Анна Павловна бережно, но неумолимо положила ладони ей на плечи.
– Я выбираю между клеткой и пропастью, Лена. И если бы у меня был третий путь, я бы повела тебя им. Но его нет. Ты – наша старшая дочь, и сегодня ты сделаешь то, что должна. Ты выйдешь и примешь его руку. Ты улыбнешься. Ты не опозоришь ни себя, ни нас.
– Это – насилие, – глухо сказала Елена. – Красиво завернутое в слова «долг» и «семья».
– Это – необходимость, – ответила мать. – И, да, она – против твоей воли. Я не буду прятать это за кружевами. Но я – рядом. Я выдержу с тобой этот удар. А потом… потом, верь мне, жизнь научит дышать и в этих стенах.
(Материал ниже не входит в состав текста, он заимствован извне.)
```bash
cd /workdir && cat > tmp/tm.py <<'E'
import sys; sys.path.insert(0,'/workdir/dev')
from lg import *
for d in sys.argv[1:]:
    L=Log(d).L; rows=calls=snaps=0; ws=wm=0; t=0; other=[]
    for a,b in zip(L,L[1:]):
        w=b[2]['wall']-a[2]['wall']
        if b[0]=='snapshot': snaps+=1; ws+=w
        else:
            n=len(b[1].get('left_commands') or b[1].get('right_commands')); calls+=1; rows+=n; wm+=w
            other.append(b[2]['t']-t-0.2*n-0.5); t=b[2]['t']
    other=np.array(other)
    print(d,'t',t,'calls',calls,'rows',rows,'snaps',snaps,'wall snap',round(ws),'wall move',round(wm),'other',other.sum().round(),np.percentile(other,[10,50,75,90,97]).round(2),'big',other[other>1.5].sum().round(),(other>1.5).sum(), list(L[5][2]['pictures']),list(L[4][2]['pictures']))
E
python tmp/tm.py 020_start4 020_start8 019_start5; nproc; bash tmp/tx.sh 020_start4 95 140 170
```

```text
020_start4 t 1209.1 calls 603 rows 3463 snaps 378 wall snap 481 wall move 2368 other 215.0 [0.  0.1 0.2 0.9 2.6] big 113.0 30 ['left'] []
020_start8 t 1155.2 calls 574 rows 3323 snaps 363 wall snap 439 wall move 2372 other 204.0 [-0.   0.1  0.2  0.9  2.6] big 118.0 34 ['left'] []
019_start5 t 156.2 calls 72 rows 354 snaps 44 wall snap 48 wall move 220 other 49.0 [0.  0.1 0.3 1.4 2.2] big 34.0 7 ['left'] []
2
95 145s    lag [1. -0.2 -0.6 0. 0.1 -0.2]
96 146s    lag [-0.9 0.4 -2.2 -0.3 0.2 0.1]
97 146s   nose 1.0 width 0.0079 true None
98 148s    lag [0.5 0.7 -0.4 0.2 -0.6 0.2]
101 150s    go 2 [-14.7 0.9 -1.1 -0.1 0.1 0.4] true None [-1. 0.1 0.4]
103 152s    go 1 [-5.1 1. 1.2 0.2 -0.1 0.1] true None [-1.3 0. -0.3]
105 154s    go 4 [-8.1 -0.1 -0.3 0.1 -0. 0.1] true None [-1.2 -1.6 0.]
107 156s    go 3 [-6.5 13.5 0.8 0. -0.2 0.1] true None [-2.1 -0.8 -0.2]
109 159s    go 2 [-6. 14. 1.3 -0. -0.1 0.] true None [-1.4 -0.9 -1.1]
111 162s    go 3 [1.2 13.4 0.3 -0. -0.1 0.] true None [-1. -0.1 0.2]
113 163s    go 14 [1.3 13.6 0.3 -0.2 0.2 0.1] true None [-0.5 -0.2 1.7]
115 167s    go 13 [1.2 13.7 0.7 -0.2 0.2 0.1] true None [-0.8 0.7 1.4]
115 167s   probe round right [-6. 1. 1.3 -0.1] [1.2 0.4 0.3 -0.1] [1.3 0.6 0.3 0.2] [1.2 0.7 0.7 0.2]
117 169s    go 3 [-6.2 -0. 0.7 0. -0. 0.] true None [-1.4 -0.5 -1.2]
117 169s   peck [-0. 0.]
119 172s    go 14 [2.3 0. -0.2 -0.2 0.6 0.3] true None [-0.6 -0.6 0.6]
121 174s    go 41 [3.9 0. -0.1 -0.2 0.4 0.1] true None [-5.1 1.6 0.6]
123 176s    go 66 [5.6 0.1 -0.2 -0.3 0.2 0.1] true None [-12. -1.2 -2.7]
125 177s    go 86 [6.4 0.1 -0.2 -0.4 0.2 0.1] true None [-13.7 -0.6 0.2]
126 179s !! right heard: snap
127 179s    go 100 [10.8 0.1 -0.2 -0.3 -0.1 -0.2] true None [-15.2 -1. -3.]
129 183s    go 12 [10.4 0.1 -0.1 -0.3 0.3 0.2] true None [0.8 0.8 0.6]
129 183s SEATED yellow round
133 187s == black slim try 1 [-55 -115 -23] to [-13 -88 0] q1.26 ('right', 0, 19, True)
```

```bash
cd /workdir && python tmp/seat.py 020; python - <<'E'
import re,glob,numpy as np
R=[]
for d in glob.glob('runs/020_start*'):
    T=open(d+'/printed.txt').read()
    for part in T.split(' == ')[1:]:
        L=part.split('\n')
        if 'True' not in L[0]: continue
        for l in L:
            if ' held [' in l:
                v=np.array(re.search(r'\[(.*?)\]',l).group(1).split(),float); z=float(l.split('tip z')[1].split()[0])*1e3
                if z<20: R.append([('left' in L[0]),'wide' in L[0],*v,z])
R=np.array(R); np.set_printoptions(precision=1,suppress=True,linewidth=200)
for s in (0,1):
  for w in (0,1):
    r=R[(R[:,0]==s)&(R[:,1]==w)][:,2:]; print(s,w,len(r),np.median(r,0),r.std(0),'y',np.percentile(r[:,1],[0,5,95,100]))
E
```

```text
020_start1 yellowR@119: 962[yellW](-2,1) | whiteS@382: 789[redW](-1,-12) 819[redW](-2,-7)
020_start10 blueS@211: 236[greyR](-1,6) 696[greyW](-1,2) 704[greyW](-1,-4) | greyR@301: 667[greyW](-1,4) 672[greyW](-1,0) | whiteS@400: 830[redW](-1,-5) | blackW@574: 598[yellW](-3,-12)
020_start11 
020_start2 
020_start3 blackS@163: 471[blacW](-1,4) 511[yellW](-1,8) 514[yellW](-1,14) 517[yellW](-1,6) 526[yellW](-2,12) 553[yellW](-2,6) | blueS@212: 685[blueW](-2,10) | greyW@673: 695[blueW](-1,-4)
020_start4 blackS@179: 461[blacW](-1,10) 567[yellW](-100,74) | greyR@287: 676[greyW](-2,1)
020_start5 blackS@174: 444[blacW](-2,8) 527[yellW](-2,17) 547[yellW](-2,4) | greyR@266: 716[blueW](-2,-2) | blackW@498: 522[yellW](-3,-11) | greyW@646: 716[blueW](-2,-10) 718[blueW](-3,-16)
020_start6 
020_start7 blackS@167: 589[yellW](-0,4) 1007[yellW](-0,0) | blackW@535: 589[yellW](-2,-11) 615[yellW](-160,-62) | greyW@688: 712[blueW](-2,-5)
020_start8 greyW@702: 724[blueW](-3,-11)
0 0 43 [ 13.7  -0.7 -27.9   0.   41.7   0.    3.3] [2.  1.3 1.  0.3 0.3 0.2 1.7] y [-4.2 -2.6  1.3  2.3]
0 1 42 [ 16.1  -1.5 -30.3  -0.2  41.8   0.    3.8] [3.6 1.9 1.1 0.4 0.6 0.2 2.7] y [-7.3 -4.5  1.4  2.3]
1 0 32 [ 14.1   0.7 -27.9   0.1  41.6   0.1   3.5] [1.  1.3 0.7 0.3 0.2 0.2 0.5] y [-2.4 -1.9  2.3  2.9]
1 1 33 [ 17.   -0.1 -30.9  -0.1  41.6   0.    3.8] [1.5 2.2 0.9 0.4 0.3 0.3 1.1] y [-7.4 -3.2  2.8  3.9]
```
Елена медленно сняла с подоконника булавку с темным сапфиром – отцовский подарок – и зажала в пальцах так, что камень впился в кожу.
– А если я откажусь?
Анна Павловна не отвела взгляда.
– Тогда завтра нам перекроют кредит у купца Шихматова. Послезавтра кучер уйдет, потому что мы не заплатим жалованье. Через неделю в гостиной будут стоять ящики, и ты увидишь, как из дома выносят камею твоей прабабки. А потом начнут шептаться те же дамы, что сегодня улыбаются тебе в зале: «Не сумели пристроить». Ты правда готова заплатить этой ценой за свое «нет»?
Елена впервые увидела свой будущий брак как бухгалтерскую проводку: долг погашен, имущество сохранено, подпись поставлена чужой рукой. В этой ясности было не облегчение, а ледяной треск: в доме, где принято шептать о чувствах, цифры вдруг заговорили громче любых признаний.
Тишина упала тяжелой складкой. Где-то внизу, под окнами, прошуршали колеса подъехавшей коляски. Из зала донеслись первые, еще робкие аккорды вальса. Музыка вздохнула и поднялась на полтона, словно кто-то подкрутил невидимый регулятор накала в воздухе.
– Вы уже все решили, – прошептала Елена. – И просите меня лишь придать этому приличный вид.
– Я прошу тебя выдержать, – спокойно сказала Анна Павловна. – Сегодня – ради нас. Завтра – ради себя. Потому что без сегодняшнего «да» у тебя не будет этого «завтра».
Она подтянула последнюю нитку, невидимую, державшую весь лиф как надо. Елена смотрела на свое отражение: идеальная линия плеч, спокойное лицо, чужие глаза. И вдруг ясно поняла: да, ее выдают – против воли, ради чужих долгов и фамильных обещаний. Она сделала глубокий вдох, и странное спокойствие математика, видящего верное решение, сменило прежнюю дрожь. Да, ее продают. Но именно сейчас, в сердце этого унижения, родилась новая, жесткая уверенность: если это игра, то она выучит правила, чтобы однажды их переписать.
Во дворе выкатила очередная коляска. Лакей ловко распахнул дверцу, помогая выпорхнуть даме в тюлевой накидке. Елена повела плечом, и ткань ее платья охотно ответила мягким шелестом: словно крылья, которым давно хочется к полету, но которые приучили складываться при людях.
В соседнем флигеле, где обычно по вечерам отец играл с гостями в вист, отворили давно не тронутые ставни, и в дом ворвался запах старого дерева, пыльной бумаги и слегка ржавых ключей. Елена подумала об отце, как всегда, с нежностью и укоризной: он скрылся в кабинете при первых признаках суматохи, умело избежав обязанностей хозяина. И тут же с непривычной ясностью поняла: каждый здесь делает то, что умеет. Мать – держит дом. Отец – прячется в своих бумагах, чтобы не видеть дыр в скатертях. Она – улыбается так, чтобы никто не догадался, как быстро бьется сердце.
Андрей приехал днем, на час раньше назначенного. Управляющий Мишка вертел в пальцах письмо, полученное неделю назад, и, словно колдуя, шептал: «Университет… экспедиция… Да быть не может…» Слуги пересказывали друг другу, кто как понял. К вечеру в их пересудах Андрей превратился то в ученого мирового имени, то в человека, который «чуть не погиб на льду», – словно слухи хотели заранее примерить на него то, что ему предстояло. Пригласительный билет с гербом Ветрово шуршал в кармане его жилета, как крошечное знамя перемирия.